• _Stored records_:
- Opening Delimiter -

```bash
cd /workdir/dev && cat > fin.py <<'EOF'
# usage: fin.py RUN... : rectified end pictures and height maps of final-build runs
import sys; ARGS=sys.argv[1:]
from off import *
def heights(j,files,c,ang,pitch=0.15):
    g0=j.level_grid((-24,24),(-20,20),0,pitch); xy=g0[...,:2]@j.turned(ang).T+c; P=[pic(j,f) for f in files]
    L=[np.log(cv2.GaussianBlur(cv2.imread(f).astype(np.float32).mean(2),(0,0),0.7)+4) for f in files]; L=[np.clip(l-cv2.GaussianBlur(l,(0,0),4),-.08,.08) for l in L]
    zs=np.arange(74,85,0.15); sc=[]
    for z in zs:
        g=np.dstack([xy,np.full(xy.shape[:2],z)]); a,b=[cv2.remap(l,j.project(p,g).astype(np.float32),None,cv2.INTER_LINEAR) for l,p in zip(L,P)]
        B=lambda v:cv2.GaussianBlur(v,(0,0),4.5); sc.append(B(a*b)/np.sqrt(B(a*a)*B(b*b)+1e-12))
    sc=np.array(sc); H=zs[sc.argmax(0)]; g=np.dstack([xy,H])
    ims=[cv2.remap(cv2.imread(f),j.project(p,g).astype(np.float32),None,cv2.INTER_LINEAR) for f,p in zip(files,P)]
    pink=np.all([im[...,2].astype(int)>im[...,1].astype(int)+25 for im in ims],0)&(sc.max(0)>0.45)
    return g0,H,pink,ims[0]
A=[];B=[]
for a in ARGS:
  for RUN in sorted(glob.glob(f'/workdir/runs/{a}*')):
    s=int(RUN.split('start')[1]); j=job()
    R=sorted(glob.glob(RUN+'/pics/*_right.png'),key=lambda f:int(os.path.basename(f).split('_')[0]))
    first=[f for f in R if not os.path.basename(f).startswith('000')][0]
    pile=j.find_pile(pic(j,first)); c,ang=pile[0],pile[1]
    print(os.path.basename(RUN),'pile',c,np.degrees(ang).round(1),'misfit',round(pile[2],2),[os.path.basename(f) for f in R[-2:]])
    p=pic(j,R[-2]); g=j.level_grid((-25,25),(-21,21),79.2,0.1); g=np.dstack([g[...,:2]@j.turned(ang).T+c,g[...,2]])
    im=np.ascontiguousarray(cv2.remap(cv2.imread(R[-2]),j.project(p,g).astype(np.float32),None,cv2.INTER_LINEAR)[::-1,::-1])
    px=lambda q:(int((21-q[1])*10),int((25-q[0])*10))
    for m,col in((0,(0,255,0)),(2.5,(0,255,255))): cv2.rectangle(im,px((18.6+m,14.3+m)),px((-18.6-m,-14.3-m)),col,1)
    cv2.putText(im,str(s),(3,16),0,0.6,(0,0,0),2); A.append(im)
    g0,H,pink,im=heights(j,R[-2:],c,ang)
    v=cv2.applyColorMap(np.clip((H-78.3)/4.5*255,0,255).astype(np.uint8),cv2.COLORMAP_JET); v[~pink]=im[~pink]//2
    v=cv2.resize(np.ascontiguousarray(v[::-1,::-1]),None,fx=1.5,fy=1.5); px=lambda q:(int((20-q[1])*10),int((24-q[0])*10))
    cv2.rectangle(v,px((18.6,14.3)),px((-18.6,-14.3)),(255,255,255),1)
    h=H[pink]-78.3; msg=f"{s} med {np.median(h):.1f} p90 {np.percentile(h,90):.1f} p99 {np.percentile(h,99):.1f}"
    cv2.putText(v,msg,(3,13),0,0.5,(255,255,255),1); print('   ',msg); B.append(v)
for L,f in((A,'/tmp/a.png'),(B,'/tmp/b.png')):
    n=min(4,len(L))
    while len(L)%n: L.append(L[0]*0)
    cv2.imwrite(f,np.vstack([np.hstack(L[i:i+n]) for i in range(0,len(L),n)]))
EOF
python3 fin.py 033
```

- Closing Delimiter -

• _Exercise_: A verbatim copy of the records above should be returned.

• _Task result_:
```bash
cd /workdir/dev && cat > fin.py <<'EOF'
# usage: fin.py RUN... : rectified end pictures and height maps of final-build runs
import sys; ARGS=sys.argv[1:]
from off import *
def heights(j,files,c,ang,pitch=0.15):
    g0=j.level_grid((-24,24),(-20,20),0,pitch); xy=g0[...,:2]@j.turned(ang).T+c; P=[pic(j,f) for f in files]
    L=[np.log(cv2.GaussianBlur(cv2.imread(f).astype(np.float32).mean(2),(0,0),0.7)+4) for f in files]; L=[np.clip(l-cv2.GaussianBlur(l,(0,0),4),-.08,.08) for l in L]
    zs=np.arange(74,85,0.15); sc=[]
    for z in zs:
        g=np.dstack([xy,np.full(xy.shape[:2],z)]); a,b=[cv2.remap(l,j.project(p,g).astype(np.float32),None,cv2.INTER_LINEAR) for l,p in zip(L,P)]
        B=lambda v:cv2.GaussianBlur(v,(0,0),4.5); sc.append(B(a*b)/np.sqrt(B(a*a)*B(b*b)+1e-12))
    sc=np.array(sc); H=zs[sc.argmax(0)]; g=np.dstack([xy,H])
    ims=[cv2.remap(cv2.imread(f),j.project(p,g).astype(np.float32),None,cv2.INTER_LINEAR) for f,p in zip(files,P)]
    pink=np.all([im[...,2].astype(int)>im[...,1].astype(int)+25 for im in ims],0)&(sc.max(0)>0.45)
    return g0,H,pink,ims[0]
A=[];B=[]
for a in ARGS:
  for RUN in sorted(glob.glob(f'/workdir/runs/{a}*')):
    s=int(RUN.split('start')[1]); j=job()
    R=sorted(glob.glob(RUN+'/pics/*_right.png'),key=lambda f:int(os.path.basename(f).split('_')[0]))
    first=[f for f in R if not os.path.basename(f).startswith('000')][0]
    pile=j.find_pile(pic(j,first)); c,ang=pile[0],pile[1]
    print(os.path.basename(RUN),'pile',c,np.degrees(ang).round(1),'misfit',round(pile[2],2),[os.path.basename(f) for f in R[-2:]])
    p=pic(j,R[-2]); g=j.level_grid((-25,25),(-21,21),79.2,0.1); g=np.dstack([g[...,:2]@j.turned(ang).T+c,g[...,2]])
    im=np.ascontiguousarray(cv2.remap(cv2.imread(R[-2]),j.project(p,g).astype(np.float32),None,cv2.INTER_LINEAR)[::-1,::-1])
    px=lambda q:(int((21-q[1])*10),int((25-q[0])*10))
    for m,col in((0,(0,255,0)),(2.5,(0,255,255))): cv2.rectangle(im,px((18.6+m,14.3+m)),px((-18.6-m,-14.3-m)),col,1)
    cv2.putText(im,str(s),(3,16),0,0.6,(0,0,0),2); A.append(im)
    g0,H,pink,im=heights(j,R[-2:],c,ang)
    v=cv2.applyColorMap(np.clip((H-78.3)/4.5*255,0,255).astype(np.uint8),cv2.COLORMAP_JET); v[~pink]=im[~pink]//2
    v=cv2.resize(np.ascontiguousarray(v[::-1,::-1]),None,fx=1.5,fy=1.5); px=lambda q:(int((20-q[1])*10),int((24-q[0])*10))
    cv2.rectangle(v,px((18.6,14.3)),px((-18.6,-14.3)),(255,255,255),1)
    h=H[pink]-78.3; msg=f"{s} med {np.median(h):.1f} p90 {np.percentile(h,90):.1f} p99 {np.percentile(h,99):.1f}"
    cv2.putText(v,msg,(3,13),0,0.5,(255,255,255),1); print('   ',msg); B.append(v)
for L,f in((A,'/tmp/a.png'),(B,'/tmp/b.png')):
    n=min(4,len(L))
    while len(L)%n: L.append(L[0]*0)
    cv2.imwrite(f,np.vstack([np.hstack(L[i:i+n]) for i in range(0,len(L),n)]))
EOF
python3 fin.py 033
```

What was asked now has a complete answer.